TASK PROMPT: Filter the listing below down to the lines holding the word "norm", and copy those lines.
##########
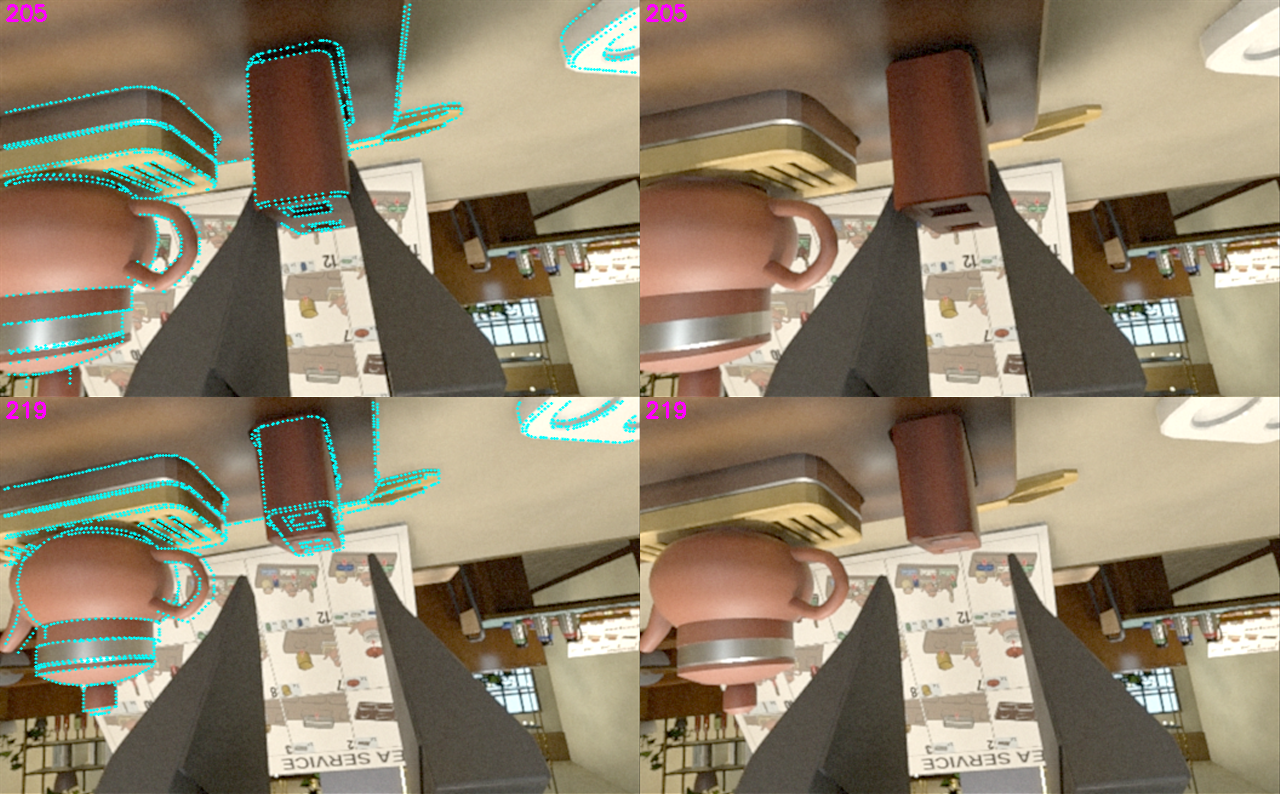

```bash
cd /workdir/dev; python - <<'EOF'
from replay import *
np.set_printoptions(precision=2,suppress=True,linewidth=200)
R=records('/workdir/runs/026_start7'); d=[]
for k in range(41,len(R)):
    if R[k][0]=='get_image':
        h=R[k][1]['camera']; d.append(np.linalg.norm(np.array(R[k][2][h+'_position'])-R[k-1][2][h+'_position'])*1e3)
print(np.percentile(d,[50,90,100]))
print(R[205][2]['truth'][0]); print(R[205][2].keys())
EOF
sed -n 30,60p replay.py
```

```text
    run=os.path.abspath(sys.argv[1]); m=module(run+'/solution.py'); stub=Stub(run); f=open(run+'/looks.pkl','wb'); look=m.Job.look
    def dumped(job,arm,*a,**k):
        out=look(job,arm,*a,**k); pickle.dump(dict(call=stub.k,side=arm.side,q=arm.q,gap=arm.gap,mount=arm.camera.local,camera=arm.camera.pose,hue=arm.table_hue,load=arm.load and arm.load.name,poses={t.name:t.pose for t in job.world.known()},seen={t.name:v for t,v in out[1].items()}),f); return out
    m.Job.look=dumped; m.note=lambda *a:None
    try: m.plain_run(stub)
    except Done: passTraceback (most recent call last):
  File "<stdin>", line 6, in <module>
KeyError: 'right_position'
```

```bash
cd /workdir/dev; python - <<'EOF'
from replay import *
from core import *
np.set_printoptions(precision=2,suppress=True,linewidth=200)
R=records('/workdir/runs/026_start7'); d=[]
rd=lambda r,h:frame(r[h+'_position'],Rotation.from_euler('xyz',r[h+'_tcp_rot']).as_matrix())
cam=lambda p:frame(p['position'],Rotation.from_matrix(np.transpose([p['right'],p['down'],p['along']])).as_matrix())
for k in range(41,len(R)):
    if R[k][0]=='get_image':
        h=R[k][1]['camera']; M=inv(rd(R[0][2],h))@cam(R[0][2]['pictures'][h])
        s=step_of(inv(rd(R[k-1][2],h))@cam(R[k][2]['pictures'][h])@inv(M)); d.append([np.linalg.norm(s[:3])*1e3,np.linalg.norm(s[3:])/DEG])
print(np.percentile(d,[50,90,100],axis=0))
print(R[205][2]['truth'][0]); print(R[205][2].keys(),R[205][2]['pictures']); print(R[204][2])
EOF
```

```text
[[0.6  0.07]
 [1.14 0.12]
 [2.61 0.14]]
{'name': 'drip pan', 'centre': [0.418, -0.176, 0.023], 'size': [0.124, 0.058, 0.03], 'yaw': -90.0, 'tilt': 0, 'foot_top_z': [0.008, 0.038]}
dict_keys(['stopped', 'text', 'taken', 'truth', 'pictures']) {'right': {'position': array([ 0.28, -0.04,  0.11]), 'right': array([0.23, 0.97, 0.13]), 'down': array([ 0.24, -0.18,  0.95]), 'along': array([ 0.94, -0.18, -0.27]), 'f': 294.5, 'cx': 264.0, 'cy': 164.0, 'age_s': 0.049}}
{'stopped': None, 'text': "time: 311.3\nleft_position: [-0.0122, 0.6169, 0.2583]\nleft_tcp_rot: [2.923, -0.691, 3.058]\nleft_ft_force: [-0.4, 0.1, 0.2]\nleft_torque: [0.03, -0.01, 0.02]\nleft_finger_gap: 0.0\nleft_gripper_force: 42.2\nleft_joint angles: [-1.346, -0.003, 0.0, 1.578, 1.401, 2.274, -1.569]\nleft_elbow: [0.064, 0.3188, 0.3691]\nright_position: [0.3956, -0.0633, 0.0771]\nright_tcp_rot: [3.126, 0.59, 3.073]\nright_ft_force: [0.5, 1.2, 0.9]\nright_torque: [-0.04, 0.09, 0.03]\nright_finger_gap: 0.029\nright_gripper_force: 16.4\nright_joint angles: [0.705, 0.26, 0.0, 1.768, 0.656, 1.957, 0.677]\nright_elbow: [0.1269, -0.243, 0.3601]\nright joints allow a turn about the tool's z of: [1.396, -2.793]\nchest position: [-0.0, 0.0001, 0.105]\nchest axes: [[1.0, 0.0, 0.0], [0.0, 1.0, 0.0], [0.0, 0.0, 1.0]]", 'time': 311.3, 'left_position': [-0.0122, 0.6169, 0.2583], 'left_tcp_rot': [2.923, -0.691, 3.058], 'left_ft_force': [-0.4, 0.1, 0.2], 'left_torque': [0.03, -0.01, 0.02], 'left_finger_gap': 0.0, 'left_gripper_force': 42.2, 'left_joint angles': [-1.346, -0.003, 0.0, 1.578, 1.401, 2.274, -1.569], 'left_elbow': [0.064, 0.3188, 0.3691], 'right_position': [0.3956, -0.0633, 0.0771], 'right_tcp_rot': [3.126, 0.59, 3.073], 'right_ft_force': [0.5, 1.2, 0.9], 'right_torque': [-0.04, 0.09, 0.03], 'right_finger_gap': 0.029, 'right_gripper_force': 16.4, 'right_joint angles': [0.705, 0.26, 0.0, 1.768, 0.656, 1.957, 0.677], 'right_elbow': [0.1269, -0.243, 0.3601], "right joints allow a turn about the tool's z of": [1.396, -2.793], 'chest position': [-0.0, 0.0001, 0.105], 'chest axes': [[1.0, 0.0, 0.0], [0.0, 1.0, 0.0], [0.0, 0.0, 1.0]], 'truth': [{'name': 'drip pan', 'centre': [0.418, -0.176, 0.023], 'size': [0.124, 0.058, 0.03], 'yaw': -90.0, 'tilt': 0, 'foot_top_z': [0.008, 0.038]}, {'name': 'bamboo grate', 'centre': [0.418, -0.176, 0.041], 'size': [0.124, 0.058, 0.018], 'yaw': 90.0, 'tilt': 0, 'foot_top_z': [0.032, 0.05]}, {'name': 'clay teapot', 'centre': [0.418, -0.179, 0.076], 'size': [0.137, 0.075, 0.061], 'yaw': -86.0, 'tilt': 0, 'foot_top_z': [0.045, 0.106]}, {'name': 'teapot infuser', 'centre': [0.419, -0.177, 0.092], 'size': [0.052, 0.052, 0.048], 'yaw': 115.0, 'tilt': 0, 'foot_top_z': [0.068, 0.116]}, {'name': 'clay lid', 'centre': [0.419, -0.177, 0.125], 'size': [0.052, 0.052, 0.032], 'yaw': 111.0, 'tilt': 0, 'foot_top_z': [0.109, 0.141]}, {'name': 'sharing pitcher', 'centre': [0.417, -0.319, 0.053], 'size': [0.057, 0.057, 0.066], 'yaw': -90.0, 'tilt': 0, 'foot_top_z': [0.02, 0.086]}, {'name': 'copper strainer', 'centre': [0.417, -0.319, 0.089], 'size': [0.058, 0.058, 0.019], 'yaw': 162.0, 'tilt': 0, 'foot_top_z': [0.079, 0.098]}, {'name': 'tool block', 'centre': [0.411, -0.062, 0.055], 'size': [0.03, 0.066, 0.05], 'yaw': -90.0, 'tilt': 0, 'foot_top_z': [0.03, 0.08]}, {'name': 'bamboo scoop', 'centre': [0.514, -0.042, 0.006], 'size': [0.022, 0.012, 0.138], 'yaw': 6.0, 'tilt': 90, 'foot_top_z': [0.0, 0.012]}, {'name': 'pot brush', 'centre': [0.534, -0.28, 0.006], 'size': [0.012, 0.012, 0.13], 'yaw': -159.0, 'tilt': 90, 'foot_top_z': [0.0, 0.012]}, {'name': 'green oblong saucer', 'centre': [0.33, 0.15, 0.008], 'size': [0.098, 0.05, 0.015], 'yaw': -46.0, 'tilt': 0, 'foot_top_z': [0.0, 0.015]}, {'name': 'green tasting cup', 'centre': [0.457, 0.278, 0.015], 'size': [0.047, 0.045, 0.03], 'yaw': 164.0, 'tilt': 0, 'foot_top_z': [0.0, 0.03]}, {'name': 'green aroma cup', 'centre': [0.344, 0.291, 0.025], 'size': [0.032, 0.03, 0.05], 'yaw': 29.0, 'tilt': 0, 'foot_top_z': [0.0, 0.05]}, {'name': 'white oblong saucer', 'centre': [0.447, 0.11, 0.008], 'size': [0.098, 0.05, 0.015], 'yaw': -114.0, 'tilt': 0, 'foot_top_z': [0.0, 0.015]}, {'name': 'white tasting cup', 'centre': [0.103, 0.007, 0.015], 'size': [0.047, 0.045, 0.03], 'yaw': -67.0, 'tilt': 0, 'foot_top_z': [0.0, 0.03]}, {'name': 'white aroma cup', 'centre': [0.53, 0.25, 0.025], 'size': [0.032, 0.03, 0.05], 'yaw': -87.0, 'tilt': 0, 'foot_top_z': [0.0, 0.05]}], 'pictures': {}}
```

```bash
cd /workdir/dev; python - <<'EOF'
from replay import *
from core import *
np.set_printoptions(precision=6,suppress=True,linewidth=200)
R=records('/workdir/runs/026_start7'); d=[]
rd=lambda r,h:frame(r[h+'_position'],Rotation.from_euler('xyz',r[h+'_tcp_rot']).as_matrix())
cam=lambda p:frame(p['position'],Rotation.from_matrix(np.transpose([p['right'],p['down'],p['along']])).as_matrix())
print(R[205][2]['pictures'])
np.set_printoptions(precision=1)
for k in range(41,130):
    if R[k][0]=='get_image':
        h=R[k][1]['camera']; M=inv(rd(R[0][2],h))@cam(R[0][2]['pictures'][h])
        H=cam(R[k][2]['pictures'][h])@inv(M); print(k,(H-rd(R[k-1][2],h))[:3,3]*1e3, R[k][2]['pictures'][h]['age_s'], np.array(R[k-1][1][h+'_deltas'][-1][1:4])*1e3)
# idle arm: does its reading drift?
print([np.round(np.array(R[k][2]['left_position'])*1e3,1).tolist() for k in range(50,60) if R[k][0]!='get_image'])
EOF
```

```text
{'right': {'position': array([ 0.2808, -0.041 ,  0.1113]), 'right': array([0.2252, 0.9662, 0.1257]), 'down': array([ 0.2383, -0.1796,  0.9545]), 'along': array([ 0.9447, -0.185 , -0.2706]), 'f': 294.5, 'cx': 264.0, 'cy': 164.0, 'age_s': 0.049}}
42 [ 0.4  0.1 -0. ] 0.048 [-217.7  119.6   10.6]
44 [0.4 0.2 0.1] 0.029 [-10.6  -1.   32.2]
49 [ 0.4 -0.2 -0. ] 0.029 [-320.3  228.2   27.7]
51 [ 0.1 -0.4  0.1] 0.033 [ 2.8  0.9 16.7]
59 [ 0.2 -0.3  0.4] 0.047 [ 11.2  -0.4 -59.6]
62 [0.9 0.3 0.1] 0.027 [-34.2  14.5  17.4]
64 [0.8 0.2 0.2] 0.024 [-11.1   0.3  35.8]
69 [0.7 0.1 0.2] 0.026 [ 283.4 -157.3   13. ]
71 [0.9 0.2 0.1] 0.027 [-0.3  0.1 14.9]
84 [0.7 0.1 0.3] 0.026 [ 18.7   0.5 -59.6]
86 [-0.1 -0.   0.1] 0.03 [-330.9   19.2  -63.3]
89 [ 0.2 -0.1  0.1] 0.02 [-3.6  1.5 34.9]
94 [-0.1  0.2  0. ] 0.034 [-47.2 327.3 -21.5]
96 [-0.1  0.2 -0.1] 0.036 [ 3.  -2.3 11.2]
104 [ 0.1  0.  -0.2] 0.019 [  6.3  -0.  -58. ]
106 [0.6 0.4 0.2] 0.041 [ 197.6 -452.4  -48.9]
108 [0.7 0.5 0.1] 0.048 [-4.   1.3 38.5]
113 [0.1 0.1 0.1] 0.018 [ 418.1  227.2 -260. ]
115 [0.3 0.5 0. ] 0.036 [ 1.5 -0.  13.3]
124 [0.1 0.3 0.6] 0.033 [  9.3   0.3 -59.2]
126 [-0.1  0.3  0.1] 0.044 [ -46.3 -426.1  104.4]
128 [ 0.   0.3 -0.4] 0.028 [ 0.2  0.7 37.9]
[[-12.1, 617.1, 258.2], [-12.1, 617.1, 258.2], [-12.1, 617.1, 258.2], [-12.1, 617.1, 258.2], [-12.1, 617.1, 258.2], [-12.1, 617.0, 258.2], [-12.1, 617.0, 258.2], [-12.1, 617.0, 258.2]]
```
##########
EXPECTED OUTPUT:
        h=R[k][1]['camera']; d.append(np.linalg.norm(np.array(R[k][2][h+'_position'])-R[k-1][2][h+'_position'])*1e3)
        s=step_of(inv(rd(R[k-1][2],h))@cam(R[k][2]['pictures'][h])@inv(M)); d.append([np.linalg.norm(s[:3])*1e3,np.linalg.norm(s[3:])/DEG])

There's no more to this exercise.